Chiquita frunció el ceño y meneó la cabeza.

– No, me parece que no.

– Bueno, pues el doctor le prohibió salir de su habitación. El abuelo quiso ir al baño y, después de tocar el timbre un par de veces y no obtener respuesta, salió de la habitación y se paseó por toda la planta hasta que encontró los lavabos. A la vuelta vio que en su puerta había un letrero en el que decía que nadie, bajo ningún concepto, podía entrar en el cuarto sin supervisión. «Paciente altamente contagioso», decía el letrero. El abuelo decidió que no podía entrar ahí, ya que eso suponía saltarse las normas. ¿Y saben lo que hizo? Empezó a dar vueltas por todas las plantas, infectando a todo el mundo con el que entró en contacto hasta que encontró a una enfermera que le escoltó hasta su cuarto. Al parecer causó un pánico general. Conociendo al abuelo O'Dwyer, probablemente lo hizo a propósito. Después de eso siempre acudieron cuando llamaba al timbre.

– Debieron de saltar de alegría el día que se marchó -dijo San ti riéndose por lo bajo y meneando la cabeza-. Me acuerdo de la vez en que te peleaste con Anna e hiciste las maletas y viniste a nuestra casa, diciendo que querías que mamá te adoptara. ¿Te acuerdas, Sofía? -esta vez se echó a reír de buena gana. El vino había ido calmándole los sentidos y relajándole los músculos. Los tenía doloridos después de tanto reprimir sus emociones.

– No estoy segura de querer recordarlo. La verdad es que fue una situación un poco embarazosa -dijo Sofía, de repente incómoda.

– No, nada de eso. Santi y María estaban encantados. Ellos te animaron -dijo Chiquita.

– ¿Qué dijeron mis padres? -preguntó Sofía. Nunca había querido llegar hasta el fondo de aquel episodio.

– A ver, déjame pensar -suspiró su tía, entrecerrando los ojos-. Tu padre… sí, Paco vino a buscarte. Recuerdo que te dijo que había buenos orfanatos que te acogerían si no querías seguir viviendo en casa. Dijo que eras una niña demasiado incorregible para venderte a cualquier otro miembro de la familia.

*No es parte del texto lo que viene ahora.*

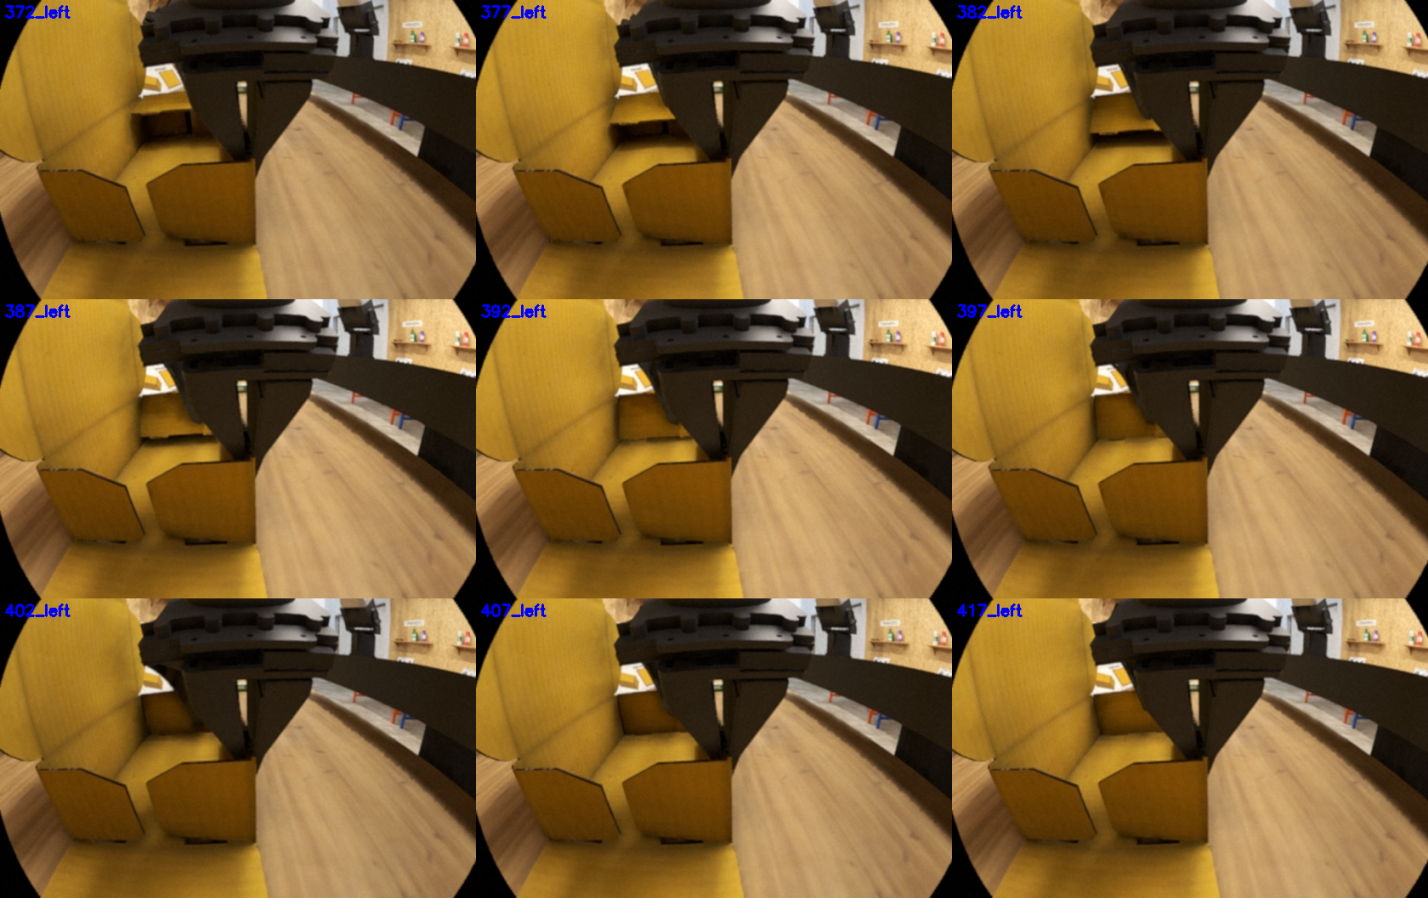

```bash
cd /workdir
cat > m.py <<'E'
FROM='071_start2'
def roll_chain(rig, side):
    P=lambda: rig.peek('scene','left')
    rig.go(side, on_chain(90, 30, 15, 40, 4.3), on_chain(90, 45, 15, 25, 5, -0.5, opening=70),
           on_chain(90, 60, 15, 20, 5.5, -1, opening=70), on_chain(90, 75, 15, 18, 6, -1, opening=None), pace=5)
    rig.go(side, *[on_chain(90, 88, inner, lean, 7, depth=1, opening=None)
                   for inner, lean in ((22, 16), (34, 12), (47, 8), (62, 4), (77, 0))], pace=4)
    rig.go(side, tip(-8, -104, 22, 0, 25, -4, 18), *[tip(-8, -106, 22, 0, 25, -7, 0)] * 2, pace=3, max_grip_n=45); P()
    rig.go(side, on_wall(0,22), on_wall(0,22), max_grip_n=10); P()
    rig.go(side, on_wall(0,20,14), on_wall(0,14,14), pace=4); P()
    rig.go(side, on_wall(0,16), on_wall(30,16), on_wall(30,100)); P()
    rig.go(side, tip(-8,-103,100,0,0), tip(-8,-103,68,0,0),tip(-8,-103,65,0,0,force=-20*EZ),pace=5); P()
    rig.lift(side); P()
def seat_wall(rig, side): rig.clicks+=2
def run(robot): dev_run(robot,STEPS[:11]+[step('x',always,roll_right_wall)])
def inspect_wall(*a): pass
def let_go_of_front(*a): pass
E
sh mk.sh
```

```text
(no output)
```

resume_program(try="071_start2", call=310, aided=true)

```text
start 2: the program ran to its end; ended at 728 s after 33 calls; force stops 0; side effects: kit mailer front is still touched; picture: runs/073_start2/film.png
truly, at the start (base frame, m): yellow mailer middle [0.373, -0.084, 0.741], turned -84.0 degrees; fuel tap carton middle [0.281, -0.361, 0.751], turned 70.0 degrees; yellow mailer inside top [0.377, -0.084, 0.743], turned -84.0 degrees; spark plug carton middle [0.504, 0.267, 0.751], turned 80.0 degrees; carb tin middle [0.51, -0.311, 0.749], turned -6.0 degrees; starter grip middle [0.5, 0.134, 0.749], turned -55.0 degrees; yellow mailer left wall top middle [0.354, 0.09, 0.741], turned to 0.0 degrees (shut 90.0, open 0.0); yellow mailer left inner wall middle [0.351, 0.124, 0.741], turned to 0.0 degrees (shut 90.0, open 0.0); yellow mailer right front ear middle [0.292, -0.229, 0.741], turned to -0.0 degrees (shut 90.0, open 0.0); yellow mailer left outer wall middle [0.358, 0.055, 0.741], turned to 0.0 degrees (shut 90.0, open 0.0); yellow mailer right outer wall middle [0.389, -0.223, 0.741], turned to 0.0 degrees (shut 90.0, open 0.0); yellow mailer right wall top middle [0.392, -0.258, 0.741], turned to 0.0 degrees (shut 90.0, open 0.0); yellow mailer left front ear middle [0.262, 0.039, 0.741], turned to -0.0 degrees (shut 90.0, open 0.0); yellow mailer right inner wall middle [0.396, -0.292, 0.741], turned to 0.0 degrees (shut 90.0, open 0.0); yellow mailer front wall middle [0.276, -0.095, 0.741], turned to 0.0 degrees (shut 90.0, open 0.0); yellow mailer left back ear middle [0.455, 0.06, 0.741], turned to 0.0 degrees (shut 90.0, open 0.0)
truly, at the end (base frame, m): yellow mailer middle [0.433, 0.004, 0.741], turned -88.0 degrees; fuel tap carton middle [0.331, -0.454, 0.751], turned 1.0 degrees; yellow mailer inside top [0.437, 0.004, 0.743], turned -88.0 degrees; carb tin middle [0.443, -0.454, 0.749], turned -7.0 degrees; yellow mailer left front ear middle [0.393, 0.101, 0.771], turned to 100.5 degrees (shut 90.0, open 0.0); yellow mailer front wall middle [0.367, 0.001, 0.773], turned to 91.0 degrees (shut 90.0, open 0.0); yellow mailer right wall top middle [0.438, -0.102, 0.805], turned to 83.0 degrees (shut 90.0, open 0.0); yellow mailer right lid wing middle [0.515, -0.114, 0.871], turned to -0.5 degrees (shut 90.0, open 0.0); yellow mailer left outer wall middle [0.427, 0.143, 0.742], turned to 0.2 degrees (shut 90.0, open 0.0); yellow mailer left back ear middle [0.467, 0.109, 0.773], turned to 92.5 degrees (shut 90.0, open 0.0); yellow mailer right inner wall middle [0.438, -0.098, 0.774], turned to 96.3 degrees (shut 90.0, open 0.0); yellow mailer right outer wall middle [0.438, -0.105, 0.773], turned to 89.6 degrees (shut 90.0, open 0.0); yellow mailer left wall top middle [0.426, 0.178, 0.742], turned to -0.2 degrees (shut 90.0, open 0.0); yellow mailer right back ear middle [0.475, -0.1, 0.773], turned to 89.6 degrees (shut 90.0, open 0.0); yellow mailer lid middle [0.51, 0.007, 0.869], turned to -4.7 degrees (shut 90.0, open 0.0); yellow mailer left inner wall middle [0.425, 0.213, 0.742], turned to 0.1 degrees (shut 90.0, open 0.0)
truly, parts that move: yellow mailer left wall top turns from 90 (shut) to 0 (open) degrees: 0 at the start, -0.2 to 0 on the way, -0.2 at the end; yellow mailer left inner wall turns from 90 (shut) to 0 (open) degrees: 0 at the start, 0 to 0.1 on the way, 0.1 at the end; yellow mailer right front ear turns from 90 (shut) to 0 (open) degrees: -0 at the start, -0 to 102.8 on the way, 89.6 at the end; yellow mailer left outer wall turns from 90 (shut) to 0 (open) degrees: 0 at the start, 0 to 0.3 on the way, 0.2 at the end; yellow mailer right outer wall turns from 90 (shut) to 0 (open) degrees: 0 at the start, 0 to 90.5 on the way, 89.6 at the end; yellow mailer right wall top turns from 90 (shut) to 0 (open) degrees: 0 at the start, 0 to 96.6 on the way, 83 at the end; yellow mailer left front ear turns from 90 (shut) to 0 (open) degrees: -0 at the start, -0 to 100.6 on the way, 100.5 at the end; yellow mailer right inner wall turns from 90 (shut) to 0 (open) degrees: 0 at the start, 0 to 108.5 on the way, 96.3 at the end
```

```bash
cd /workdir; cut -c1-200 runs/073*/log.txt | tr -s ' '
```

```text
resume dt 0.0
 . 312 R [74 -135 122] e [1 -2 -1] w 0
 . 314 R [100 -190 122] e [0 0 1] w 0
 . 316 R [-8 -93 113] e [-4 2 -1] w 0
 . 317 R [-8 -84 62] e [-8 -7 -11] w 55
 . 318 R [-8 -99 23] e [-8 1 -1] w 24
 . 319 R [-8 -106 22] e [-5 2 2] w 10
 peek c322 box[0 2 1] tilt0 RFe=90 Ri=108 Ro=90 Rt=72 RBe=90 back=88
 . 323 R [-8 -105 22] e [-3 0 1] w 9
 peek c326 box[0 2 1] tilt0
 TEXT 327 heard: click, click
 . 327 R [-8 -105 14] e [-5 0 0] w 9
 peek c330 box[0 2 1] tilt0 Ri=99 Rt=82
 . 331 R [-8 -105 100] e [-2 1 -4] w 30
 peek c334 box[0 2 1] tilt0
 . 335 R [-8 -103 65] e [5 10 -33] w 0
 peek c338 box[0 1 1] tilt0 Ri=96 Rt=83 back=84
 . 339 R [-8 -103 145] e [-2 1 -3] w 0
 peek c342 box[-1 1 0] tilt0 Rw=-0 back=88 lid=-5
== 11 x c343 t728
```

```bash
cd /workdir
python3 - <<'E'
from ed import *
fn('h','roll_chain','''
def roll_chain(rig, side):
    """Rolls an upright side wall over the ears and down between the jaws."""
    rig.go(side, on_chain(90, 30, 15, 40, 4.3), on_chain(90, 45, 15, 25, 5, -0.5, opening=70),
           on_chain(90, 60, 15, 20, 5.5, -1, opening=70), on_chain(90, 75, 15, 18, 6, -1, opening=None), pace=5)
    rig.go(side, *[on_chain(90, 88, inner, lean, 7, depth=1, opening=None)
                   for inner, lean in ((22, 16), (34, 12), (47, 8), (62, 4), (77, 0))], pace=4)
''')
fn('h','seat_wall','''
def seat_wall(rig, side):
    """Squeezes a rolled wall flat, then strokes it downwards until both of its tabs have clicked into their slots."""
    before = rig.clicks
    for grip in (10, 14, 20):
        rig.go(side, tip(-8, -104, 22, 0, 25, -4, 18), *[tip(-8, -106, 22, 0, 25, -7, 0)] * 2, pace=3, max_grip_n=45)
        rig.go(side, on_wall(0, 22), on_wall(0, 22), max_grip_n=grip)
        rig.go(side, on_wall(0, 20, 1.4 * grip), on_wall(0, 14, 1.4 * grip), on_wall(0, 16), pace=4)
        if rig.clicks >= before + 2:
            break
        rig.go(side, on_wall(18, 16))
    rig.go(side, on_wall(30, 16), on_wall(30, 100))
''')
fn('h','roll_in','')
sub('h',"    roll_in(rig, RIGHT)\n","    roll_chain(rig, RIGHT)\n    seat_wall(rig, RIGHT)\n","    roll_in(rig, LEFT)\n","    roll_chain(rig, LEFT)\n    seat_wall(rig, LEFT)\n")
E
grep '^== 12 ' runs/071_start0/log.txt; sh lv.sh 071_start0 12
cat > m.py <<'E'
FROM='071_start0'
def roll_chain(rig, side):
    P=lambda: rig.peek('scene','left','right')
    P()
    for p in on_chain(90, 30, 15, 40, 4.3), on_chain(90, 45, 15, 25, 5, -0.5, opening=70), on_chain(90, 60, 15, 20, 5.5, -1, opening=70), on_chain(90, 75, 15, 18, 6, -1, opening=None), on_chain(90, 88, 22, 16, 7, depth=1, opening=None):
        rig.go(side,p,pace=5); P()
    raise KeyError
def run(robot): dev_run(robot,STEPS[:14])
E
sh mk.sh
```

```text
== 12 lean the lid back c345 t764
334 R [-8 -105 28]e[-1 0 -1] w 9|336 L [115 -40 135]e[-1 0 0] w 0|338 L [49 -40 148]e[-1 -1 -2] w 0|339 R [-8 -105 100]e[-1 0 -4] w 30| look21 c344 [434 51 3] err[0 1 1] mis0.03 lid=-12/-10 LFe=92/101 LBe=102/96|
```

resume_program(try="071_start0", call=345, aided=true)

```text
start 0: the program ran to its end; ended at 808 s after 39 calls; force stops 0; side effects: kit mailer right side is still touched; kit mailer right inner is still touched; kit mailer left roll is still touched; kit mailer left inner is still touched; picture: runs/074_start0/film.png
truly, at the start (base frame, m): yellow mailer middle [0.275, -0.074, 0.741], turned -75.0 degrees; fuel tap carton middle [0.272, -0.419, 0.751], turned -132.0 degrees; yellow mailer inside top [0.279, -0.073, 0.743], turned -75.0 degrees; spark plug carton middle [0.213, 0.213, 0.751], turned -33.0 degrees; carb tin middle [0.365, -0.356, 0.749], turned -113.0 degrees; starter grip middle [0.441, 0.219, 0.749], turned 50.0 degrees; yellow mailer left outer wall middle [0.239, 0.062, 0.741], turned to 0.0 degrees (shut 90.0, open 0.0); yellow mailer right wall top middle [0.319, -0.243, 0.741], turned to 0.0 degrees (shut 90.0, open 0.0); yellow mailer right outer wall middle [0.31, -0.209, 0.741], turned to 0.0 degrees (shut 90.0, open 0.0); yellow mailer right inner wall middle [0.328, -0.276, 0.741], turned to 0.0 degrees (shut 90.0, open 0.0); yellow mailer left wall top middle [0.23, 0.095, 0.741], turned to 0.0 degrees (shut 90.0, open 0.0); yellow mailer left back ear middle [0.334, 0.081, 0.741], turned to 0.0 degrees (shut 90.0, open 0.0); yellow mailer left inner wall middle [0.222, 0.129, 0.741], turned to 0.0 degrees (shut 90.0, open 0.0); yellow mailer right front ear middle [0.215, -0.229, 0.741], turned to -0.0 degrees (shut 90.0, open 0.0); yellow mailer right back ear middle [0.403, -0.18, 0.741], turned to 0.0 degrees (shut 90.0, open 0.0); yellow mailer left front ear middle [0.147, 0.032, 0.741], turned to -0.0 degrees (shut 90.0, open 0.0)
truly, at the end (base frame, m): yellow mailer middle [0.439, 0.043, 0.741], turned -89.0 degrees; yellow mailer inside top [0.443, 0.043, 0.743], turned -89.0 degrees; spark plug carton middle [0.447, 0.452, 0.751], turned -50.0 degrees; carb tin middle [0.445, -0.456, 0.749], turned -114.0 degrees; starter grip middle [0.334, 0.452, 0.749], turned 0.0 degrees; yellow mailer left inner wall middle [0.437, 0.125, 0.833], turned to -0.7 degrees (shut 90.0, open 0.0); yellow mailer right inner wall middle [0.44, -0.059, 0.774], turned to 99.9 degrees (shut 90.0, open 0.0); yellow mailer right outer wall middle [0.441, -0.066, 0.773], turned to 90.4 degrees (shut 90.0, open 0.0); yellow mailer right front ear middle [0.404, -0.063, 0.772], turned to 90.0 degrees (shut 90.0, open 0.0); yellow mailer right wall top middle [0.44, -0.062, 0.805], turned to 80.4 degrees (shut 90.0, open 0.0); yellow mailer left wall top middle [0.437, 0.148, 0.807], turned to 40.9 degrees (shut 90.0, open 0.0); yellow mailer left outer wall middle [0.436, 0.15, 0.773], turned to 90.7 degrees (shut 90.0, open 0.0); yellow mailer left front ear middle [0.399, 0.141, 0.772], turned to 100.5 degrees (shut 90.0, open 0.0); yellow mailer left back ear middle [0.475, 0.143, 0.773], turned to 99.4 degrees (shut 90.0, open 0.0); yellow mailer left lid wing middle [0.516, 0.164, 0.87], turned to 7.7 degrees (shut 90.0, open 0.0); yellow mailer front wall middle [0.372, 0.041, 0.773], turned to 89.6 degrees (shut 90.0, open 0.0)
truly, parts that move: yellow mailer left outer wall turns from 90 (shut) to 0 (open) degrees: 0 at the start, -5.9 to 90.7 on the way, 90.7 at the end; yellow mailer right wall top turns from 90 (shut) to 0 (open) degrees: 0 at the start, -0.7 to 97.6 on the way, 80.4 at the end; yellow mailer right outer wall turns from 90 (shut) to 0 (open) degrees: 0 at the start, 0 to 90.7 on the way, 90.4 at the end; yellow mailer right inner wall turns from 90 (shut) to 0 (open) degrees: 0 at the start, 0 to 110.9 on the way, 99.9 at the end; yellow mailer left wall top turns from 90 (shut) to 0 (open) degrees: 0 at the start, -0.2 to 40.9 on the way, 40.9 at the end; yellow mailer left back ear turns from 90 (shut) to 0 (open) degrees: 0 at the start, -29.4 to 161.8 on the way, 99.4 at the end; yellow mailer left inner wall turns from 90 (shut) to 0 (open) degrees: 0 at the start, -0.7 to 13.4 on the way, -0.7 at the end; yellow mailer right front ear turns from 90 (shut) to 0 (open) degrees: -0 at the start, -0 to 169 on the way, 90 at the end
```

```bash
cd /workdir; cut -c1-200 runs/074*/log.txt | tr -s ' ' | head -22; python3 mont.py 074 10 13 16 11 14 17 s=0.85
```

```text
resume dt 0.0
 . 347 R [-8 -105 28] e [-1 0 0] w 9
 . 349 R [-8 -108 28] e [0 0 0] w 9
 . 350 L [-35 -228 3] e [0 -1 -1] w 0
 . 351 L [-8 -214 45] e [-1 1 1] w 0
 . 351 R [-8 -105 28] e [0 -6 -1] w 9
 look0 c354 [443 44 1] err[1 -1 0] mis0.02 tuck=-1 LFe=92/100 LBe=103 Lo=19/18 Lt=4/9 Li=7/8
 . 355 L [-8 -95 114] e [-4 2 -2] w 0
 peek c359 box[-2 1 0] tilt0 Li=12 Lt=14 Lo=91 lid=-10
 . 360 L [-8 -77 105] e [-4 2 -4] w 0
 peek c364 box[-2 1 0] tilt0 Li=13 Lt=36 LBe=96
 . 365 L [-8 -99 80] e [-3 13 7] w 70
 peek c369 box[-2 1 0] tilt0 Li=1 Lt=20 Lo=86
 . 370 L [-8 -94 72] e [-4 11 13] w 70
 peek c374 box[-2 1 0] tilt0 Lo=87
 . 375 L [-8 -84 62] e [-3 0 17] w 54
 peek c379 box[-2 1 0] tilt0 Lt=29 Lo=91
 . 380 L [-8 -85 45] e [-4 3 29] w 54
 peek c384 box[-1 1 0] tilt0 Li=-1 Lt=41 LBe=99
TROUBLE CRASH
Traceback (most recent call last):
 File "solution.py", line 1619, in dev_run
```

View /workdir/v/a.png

– ¿En serio? -exclamó Sofía echándose a reír.

– Siempre estabas dando problemas. Me alegro de que te hayas calmado -dijo Chiquita con cariño. Claudia, mientras tanto, no había dicho ni una sola palabra. Se había limitado a escuchar.

«Jugaba al polo con los niños -siguió Chiquita, asintiendo.

– Dios, hace años que no cojo un mazo. No sé si me acordaría de cómo se juega.

– ¿Jugabas tan bien como los chicos? -preguntó Claudia por fin, en un intento por participar en la conversación.

– No tan bien como Santi, pero ciertamente igual que Agustín -dijo Chiquita sin dudarlo.

– Siempre quería hacer lo mismo que los chicos. Parecía que se divertían mucho más que nosotras -recordó Sofía.

– Eras como una especie de chico honorario, ¿eh, Chofi? -apuntó Santi sonriendo entre dientes. Sofía pareció dudar. Era la primera vez que le había oído llamarla Chofi. Chiquita fingió no haberlo notado, pero al ver cómo sus ojos iban, alarmados, de uno a la otra, Sofía se dio cuenta de que no era así. Naturalmente, Claudia mantuvo la compostura y siguió dando pequeños sorbos a su copa de vino como si su marido no hubiera dicho nada fuera de lo normal.

– Sofía era toda una amenaza. Me alegro de que hayas sentado la cabeza y de que hayas encontrado un buen marido. Sabía que al final lo conseguirías -dijo Chiquita, visiblemente nerviosa, intentando romper el silencio.

Claudia miró su reloj.

– Santi, deberíamos ir a dar las buenas noches a los niños -dijo, tensa.

– ¿Ahora? -preguntó Santi.

– Sí. Se pondrán muy tristes si no subes.

– De hecho yo debería volver a casa de mis padres. Ha sido un día muy largo y estoy cansada. Los veré mañana -dijo Sofía levantándose.

Claudia y Santi se pusieron en pie para irse. Santi no besó a Sofía. Simplemente le dijo adiós, indudablemente incómodo, y salió de la sala acompañado de su mujer. Chiquita la besó afectuosamente.

– Habla con Anna, Sofía -le dijo.

– ¿Qué quieres decir?

– Simplemente que hables con ella. Las cosas no han sido fáciles, para ninguna de ustedes.